Los personajes de Hilvanando cielos, atrapados en un único emplazamiento y en un lapso de tiempo que no abarca ni el transcurso de una noche entera, sufren una profunda transformación, jalonada por distintas anagnórisis. Se trata de unos personajes mutables y pasionales que se erigen en representantes de una humanidad ofuscada, sumida en una espiral de autodestrucción. Su cotidianidad, ebria de vino, amor y anhelo, es expresada con tintes tragicómicos que despiertan ecos chejovianos y beckettianos. La gran baza de la dramaturgia de Zarzoso es su capacidad de reírse de lo más terrible y hacer de lo más banal una tragedia. Hay diferentes niveles de conciencia, pero todos los personajes son conscientes del meteorito y de la muerte, que cada uno afronta a su manera.
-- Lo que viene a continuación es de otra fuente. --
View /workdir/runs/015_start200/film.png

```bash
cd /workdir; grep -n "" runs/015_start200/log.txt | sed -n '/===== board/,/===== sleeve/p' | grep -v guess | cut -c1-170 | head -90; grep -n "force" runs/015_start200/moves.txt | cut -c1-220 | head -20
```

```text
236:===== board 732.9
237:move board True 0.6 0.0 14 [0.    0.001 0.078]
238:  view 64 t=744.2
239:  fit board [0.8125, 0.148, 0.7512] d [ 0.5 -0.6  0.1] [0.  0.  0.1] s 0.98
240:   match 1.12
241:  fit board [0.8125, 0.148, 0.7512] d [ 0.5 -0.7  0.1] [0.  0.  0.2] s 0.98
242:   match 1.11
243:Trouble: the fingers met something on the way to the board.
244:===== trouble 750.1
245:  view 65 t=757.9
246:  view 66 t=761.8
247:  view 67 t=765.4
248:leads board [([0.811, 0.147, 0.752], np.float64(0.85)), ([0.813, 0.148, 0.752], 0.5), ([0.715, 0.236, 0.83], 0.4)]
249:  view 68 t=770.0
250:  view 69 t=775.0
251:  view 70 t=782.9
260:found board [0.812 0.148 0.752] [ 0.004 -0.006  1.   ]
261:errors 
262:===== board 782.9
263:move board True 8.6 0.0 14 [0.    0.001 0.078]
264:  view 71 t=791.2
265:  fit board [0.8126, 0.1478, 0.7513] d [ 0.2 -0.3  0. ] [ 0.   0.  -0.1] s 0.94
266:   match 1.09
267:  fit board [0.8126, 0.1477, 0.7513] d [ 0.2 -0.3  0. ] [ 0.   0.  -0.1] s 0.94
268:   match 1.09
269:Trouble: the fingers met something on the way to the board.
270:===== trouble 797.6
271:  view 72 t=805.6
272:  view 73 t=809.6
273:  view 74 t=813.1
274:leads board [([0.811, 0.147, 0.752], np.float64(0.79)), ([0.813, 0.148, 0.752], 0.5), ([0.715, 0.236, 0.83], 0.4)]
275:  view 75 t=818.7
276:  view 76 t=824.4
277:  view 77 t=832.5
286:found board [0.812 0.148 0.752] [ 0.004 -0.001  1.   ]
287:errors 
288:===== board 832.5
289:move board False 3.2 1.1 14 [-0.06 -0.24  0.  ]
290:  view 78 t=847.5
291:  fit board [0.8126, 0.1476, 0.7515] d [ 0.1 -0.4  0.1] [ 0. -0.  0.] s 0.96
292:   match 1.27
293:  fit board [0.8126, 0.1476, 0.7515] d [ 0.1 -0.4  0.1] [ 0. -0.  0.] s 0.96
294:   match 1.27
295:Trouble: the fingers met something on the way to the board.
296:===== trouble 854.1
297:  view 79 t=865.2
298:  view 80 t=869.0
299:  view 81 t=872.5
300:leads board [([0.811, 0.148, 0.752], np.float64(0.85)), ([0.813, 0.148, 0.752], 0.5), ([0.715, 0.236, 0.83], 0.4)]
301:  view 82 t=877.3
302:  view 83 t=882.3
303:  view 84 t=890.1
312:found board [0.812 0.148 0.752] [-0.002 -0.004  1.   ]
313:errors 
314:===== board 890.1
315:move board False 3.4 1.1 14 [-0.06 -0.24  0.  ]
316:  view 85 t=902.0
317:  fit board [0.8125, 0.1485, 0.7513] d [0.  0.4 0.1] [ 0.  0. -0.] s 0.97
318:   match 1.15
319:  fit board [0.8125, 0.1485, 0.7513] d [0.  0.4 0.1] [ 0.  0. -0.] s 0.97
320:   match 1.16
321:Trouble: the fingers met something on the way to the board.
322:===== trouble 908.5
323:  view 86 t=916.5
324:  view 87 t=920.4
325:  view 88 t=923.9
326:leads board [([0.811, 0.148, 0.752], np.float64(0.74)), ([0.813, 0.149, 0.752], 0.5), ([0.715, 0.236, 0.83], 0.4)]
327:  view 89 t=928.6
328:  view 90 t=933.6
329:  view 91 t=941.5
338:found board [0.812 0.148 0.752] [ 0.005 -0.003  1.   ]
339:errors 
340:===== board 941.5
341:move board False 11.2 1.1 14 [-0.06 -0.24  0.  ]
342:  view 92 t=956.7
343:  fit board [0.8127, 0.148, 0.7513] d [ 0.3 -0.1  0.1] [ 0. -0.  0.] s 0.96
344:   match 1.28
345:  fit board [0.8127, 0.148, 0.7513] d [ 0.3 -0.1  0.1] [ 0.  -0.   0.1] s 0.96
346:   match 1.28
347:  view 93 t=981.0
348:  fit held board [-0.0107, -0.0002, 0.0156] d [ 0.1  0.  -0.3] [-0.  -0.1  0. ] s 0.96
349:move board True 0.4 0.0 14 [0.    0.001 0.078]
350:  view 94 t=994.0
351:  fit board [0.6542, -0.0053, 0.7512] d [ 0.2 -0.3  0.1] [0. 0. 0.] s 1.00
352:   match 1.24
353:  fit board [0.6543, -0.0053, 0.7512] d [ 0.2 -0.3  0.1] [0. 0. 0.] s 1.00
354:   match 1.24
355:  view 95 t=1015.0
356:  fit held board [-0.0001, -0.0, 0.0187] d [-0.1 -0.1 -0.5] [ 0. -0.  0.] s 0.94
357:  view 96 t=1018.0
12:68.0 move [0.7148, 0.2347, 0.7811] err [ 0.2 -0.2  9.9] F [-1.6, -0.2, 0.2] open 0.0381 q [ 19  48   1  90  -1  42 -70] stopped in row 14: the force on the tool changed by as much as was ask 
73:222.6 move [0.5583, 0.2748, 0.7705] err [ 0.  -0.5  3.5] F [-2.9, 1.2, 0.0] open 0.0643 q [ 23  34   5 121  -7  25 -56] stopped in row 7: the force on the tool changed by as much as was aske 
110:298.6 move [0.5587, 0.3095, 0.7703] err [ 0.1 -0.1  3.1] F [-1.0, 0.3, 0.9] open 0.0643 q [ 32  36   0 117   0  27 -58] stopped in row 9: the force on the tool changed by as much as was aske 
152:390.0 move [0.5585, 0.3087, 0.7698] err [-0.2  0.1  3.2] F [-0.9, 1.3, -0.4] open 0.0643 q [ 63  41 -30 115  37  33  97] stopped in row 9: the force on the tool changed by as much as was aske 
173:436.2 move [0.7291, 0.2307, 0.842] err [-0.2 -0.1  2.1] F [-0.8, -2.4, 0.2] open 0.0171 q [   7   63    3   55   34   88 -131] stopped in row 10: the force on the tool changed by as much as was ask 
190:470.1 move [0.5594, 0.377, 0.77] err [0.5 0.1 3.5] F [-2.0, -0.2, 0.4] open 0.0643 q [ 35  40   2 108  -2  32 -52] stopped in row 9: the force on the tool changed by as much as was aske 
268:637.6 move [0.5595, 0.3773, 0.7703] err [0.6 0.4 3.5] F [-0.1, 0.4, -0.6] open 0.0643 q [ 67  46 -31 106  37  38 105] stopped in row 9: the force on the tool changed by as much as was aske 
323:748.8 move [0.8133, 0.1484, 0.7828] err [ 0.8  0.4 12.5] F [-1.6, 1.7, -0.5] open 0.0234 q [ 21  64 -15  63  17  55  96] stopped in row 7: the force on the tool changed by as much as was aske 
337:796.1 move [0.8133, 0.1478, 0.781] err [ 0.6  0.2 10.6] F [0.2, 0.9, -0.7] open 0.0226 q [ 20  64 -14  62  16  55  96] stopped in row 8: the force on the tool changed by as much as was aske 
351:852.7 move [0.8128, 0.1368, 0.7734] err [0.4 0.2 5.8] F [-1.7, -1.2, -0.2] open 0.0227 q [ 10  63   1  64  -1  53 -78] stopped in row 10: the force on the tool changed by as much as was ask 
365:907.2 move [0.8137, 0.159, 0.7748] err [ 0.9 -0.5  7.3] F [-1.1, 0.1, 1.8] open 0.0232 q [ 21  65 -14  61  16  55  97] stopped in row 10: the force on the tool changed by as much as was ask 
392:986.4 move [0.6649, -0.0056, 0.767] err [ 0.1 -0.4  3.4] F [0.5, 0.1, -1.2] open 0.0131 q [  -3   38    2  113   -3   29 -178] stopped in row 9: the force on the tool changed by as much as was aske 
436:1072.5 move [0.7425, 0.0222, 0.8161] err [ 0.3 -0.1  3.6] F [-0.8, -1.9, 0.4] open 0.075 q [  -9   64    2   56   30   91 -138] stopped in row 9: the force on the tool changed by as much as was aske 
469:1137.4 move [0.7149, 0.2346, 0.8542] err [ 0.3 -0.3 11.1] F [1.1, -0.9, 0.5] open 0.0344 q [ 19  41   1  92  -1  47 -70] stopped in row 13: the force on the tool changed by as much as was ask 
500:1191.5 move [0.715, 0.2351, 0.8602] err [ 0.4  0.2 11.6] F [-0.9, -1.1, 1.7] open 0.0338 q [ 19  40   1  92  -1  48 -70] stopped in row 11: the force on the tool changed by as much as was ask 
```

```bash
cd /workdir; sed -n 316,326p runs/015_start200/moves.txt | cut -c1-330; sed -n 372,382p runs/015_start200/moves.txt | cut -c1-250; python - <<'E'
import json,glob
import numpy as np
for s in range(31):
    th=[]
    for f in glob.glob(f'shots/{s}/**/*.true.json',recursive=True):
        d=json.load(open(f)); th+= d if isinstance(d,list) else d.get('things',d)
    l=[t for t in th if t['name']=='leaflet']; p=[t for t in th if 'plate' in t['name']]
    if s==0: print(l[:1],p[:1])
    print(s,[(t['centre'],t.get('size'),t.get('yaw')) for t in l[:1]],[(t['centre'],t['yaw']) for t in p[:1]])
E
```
La Madre tiene un proyecto salvador, la clínica, aunque inoperante en ese contexto; con todo, es el único personaje capaz de alimentar la utopía, la única jardinera –por utilizar la metáfora de Bauman– en un mundo de cazadores. A la Vecina poco le importa la muerte, porque, con el descubrimiento del adulterio de su marido, es como si le hubiera caído el meteorito encima esa misma noche. Lo folletinesco de nuestros días viene encarnado por el Padre, muy a tono con su trabajo en un culebrón de la tele. Cordelia es “un personaje que vive en todo momento al filo. Vive con la misma intensidad lo luminoso y lo terrible. Lo vital y lo metafísico. El sexo y la muerte” (Zarzoso, 2012, p. 15). El Abuelo, con sus múltiples máscaras y juegos teatrales, es el “locuaz portavoz de la tragicomedia” (Ibíd.). Tocado por el ala siniestra de la locura, se expone a la naturaleza salvaje y desafía al ciego meteorito, pero lo que más lo trastorna es lo que brama dentro, en la tormenta de su mente, así como la ingratitud filial, todo ello pasado por el filtro del oficio actoral. La civilización se viene abajo, y ya sólo se oye, por encima del furioso tumulto del mundo, la poderosa voz del Abuelo que lucha por defender su ira, lo único que le queda.

Los personajes son puestos catastróficamente en una situación de adulterio, de embarazo, de enajenación, de celos. La ebriedad intensifica, extrema y conecta, permite la lucidez y los grandes cambios emocionales. Todo señala hacia la fragilidad del ser humano, tan quebradizo que está a punto de extinguirse. De la lucidez se llega a la locura, pasando por la amenaza, la clarividencia y la ternura. Poética y terrenal, apocalíptica y esperanzada, Hilvanando cielos se asoma a los abismos interiores del ser humano, de los que deviene elocuente mostración y metáfora.